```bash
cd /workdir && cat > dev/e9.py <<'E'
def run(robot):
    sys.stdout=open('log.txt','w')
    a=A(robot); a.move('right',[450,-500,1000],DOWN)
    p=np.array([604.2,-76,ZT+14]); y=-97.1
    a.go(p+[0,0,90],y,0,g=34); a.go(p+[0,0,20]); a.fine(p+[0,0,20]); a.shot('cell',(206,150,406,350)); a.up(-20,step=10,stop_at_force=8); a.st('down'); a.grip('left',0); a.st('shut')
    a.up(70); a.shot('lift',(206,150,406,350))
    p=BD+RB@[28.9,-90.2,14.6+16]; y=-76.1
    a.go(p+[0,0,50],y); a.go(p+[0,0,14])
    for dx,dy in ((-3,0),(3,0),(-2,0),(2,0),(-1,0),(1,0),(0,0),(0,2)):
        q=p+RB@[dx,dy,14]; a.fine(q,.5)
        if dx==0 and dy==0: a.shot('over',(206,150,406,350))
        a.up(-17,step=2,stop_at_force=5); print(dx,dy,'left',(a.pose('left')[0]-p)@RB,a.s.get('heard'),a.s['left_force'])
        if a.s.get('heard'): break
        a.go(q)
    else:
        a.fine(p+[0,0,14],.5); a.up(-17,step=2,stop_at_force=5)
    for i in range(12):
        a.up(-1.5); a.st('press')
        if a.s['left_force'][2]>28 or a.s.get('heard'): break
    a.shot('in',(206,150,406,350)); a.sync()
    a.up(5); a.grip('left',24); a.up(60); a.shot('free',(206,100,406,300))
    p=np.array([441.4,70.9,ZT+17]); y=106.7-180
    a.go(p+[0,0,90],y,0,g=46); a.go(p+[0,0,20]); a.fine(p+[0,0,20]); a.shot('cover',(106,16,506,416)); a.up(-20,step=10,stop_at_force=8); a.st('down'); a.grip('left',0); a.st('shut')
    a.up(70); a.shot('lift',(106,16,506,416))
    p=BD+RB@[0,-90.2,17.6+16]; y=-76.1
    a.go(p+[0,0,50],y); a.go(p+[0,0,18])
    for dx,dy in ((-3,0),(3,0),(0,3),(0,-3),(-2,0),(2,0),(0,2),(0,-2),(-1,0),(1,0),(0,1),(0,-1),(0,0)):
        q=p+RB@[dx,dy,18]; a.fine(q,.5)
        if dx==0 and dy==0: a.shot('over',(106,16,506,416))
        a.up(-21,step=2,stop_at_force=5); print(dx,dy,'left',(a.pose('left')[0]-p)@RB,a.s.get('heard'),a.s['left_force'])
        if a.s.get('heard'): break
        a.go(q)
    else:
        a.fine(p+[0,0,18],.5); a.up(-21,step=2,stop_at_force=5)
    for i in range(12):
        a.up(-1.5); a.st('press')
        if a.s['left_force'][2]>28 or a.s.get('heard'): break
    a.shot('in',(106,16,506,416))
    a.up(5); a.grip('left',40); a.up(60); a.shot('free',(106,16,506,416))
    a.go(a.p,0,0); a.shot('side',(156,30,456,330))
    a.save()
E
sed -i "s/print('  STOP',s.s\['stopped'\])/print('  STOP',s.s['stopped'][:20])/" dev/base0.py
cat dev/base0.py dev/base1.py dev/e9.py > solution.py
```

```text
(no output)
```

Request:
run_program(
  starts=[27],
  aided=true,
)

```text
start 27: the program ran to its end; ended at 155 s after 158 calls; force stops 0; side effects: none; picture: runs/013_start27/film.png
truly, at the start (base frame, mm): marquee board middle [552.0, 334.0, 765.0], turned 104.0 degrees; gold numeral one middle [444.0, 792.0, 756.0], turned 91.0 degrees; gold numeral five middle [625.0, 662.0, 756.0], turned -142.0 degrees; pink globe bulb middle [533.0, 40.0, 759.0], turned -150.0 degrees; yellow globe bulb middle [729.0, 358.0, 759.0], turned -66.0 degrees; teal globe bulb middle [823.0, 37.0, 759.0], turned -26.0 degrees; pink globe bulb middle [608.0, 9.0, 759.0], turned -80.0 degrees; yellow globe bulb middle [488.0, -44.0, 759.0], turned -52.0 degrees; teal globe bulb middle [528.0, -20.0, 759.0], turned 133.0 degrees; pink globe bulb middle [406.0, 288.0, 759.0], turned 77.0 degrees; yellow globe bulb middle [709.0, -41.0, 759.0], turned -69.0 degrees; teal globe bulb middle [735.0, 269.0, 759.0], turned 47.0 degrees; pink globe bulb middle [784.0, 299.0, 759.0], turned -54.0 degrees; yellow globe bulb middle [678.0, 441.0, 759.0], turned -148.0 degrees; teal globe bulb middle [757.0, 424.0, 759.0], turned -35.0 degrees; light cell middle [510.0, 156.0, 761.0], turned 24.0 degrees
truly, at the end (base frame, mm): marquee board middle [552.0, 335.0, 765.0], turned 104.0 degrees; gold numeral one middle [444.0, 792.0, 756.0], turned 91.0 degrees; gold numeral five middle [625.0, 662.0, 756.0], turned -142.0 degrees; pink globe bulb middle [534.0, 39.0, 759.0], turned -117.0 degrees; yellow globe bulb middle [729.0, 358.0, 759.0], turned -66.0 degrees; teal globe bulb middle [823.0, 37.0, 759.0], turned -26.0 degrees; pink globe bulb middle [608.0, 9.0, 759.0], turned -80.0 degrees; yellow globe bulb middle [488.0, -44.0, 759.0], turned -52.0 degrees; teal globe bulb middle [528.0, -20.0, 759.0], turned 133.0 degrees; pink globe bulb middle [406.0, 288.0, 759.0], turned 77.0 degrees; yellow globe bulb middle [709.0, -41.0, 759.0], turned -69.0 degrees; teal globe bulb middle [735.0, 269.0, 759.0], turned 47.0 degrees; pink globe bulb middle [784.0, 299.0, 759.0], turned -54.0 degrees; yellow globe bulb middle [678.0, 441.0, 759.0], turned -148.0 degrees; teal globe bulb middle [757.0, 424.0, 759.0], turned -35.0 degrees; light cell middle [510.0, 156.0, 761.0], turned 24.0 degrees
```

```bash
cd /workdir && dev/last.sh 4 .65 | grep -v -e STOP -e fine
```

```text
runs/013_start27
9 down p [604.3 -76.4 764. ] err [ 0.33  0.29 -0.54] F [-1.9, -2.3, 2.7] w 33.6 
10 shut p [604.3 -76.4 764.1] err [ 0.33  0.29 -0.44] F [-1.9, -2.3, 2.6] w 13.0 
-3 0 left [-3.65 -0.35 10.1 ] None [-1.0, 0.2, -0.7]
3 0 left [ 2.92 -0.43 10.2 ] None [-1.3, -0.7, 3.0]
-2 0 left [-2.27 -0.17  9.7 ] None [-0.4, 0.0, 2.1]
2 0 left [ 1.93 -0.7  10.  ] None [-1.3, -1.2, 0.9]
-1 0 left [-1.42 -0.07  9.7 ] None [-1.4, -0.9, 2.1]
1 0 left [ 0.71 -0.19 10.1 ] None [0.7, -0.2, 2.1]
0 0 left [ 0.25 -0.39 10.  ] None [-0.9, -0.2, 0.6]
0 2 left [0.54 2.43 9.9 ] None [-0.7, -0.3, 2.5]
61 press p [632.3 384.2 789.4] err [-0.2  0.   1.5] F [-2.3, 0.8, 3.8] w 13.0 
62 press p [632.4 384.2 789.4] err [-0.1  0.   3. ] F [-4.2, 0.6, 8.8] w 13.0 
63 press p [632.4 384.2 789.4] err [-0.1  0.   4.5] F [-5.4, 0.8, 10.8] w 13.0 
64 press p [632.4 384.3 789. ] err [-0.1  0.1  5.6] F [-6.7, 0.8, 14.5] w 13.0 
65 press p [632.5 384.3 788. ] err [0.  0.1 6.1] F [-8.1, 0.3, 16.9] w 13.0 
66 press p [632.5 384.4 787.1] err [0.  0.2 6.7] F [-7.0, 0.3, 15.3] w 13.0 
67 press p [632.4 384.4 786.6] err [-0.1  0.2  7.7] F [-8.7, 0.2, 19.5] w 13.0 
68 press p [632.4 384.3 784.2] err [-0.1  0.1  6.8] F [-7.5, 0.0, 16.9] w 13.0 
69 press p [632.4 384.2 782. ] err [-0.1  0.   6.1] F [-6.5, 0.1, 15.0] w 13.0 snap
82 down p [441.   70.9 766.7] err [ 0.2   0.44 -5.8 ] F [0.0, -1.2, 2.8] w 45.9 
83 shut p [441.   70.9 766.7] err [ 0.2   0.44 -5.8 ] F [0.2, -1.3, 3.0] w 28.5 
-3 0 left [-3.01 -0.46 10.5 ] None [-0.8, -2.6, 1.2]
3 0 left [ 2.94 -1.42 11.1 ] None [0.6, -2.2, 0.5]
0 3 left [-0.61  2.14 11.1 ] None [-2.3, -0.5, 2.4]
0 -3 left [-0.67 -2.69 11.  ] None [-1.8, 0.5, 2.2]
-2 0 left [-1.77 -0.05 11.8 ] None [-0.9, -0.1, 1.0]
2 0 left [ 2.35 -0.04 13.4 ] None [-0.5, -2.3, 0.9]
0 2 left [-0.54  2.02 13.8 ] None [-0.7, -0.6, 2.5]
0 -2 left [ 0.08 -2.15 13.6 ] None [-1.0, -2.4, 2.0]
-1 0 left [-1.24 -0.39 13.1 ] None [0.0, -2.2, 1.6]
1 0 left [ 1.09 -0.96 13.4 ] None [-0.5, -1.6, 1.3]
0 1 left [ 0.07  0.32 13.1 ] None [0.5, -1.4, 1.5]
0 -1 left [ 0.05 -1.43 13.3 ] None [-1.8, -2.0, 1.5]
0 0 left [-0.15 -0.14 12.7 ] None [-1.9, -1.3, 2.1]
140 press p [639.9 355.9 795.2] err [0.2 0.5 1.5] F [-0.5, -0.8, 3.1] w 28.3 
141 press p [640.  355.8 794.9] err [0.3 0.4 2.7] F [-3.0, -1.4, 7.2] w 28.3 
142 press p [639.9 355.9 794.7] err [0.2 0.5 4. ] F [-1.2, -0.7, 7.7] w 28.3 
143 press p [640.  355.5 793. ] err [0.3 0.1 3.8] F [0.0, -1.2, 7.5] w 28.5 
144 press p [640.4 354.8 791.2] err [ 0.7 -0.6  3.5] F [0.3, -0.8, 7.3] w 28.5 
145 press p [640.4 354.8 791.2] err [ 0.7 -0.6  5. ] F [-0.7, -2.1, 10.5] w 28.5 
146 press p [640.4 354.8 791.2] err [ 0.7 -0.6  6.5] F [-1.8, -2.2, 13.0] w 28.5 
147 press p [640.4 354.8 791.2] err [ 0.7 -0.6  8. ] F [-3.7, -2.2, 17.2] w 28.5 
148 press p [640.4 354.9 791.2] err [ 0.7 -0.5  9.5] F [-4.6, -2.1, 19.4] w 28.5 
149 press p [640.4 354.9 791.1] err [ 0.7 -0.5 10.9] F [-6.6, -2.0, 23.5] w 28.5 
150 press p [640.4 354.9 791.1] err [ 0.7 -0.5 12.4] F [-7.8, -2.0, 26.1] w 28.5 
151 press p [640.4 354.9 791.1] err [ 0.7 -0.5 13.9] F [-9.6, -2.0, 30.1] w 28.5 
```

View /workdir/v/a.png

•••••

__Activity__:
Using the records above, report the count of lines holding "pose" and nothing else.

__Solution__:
2